Using 'Open Source' Commercially
September 14, 2007
I’ve been writing recently, mostly because our ThreeWiseMen.ca website needs an overhaul for content.
Three Wise Men is my software development company. The core product offering is professional software development services. For about 15 years I’ve personally been leveraging open-source software components to accelerate development of personal and professional projects, and I’ve been rattling around in my head a good way to put what I do onto paper in understandable terms (remember my post the other week).
Reconciling the concept of software developed in an open community, utilized by highly proprietary and private commercial firms takes some getting used to.
I think I’ve been on most sides of the fence.
While none of the original software I’ve written under an open-source license has become popular, it was written to alleviate pain felt in the commercial space. I don’t believe it can become popular simply because it doesn’t solve a common enough problem, and while it was original it was not strictly unique.
I’ve contributed in various ways over the years directly and indirectly to popular (and some not-so-popular) open-source projects. But what does it mean to contribute?
- Use it
- Talk about it with your social community (friends, customers, etc)
- Send feedback or questions to the mailing lists
- Respond to feedback or questions on the mailing lists
- Write or correct documentation for it (hopefully they use a wiki, or send content to the committers)
- Fix problems, send patches to the committers (the person or people who manage the official open-source distribution)
- Become a committer
Many people don’t go much beyond the “Use it” stage, which I believe is still a significant and tangible contribution to the project by raising it’s popularity or number of users. “Talk about it” is actually a short step up, if you don’t open conversation you can certainly continue a conversation about it.

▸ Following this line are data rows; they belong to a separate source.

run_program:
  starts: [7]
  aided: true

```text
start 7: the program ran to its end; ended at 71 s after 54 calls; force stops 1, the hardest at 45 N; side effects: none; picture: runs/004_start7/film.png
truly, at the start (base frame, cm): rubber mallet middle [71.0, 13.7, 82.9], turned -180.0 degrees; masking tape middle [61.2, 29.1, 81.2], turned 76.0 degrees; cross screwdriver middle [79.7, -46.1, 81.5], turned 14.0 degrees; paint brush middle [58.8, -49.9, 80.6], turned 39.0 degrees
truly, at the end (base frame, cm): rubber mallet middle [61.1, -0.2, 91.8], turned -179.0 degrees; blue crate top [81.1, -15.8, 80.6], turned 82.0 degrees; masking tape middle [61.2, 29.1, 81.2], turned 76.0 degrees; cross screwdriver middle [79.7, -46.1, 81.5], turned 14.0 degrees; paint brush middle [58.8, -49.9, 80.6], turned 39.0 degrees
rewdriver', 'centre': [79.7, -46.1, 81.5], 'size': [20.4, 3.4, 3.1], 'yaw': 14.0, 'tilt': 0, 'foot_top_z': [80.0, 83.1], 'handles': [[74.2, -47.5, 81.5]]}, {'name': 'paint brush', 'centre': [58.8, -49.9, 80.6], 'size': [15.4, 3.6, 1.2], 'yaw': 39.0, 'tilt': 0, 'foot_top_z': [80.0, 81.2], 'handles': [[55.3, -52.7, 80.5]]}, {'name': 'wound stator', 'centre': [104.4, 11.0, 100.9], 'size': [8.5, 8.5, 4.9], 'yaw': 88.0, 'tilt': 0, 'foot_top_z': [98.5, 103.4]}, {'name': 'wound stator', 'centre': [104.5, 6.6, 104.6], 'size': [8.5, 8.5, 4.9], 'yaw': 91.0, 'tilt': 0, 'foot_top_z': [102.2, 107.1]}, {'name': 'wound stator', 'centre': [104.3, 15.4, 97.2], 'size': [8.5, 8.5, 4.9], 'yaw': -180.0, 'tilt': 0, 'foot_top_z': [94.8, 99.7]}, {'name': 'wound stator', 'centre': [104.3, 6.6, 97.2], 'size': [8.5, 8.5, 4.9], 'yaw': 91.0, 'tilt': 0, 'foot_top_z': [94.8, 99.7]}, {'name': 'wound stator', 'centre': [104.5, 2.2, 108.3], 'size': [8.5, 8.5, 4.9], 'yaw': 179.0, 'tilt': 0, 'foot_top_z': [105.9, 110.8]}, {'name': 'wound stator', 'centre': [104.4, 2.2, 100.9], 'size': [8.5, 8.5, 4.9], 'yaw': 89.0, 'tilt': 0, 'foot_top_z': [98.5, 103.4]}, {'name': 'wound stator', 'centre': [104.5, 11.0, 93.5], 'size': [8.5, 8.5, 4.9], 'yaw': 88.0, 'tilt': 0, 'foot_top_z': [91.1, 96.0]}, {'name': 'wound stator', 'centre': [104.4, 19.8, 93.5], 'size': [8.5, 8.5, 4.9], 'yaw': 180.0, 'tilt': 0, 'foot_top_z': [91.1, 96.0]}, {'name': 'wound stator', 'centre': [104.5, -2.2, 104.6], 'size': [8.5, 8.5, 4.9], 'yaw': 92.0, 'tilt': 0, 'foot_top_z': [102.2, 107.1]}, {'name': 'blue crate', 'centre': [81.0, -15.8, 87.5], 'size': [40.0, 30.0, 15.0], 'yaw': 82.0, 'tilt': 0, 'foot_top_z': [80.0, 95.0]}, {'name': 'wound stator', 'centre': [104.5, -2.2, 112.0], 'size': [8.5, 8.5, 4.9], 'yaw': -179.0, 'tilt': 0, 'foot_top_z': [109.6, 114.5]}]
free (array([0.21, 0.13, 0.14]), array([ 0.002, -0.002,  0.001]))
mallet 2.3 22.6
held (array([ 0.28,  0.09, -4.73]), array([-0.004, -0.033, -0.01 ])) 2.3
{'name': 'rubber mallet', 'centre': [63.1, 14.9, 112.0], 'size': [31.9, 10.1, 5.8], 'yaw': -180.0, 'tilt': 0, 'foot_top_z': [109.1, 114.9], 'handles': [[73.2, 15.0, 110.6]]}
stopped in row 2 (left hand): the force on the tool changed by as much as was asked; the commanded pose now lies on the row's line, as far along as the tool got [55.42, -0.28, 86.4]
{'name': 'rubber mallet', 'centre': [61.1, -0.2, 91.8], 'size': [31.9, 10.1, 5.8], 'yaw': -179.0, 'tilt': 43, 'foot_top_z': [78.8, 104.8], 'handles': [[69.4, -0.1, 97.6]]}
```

Use it Because They Want You To
People contributing to open-source projects have all kinds of motivations. In my experience, however, one thing has held true - developers like to be proud of their work. Whether they’re getting paid to contribute by a sponsor, or whether they contribute in their spare time, they do this because they like to, something drives them to it, and it’s satisfying when they are successful.
You’re not abusing them, you’re not extorting them, they (the individuals and sponsors) choose to do what they do. Usually because they have some private or commercial gain from their work. If you can too, more power to you.
Sometimes I’ve seen contributors take on attitudes, not unlike the attitudes that can sometimes develop within corporate IT. I’m not entirely sure the underlying reason there, but I expect it’s because they’re overwhelmed, aren’t receiving the help they need to do a “proper job”. That’s a pretty broad brush-stroke, but I don’t think I’m too far outside the lines.
Use it Because They Know What They’re Doing
One of my favourite ideas I originally heard from Simon Phipps, who attributes Bill Joy. It’s the idea that you can’t hire all the good people. They’re just not available to you. A great example of this is the Apache Lucene project.
Go to the Lucene project management committee page, google the names you find there. You’ll find some really smart folks that you’d love to have on your team, but they’re all over the world, often employed, and just simply unavailable. But they know their stuff.
Use it Because It Makes You Harder / Better / Faster / Stronger
Pardon the Daft Punk, but this is what you want in a commercial venture. You want an edge, or at least not to be disadvantaged when others have this edge.
You want fewer bugs. You want more features. You want better optimization. You want more flexibility. So do your customers.
Use it WHEN the License Says You Can
The only thing to watch is the various open-source licenses. There’s a reason there are so many - there are as many as there are motivations for building code.
GPL is great when you intend to give back to the community, other licenses like Apache, BSD, even LGPL are good if you want to simply leverage and embed open-source code in your own projects.
So there you have it, don’t be afraid but be aware, and enjoy the tremendous wealth of open-source projects out there.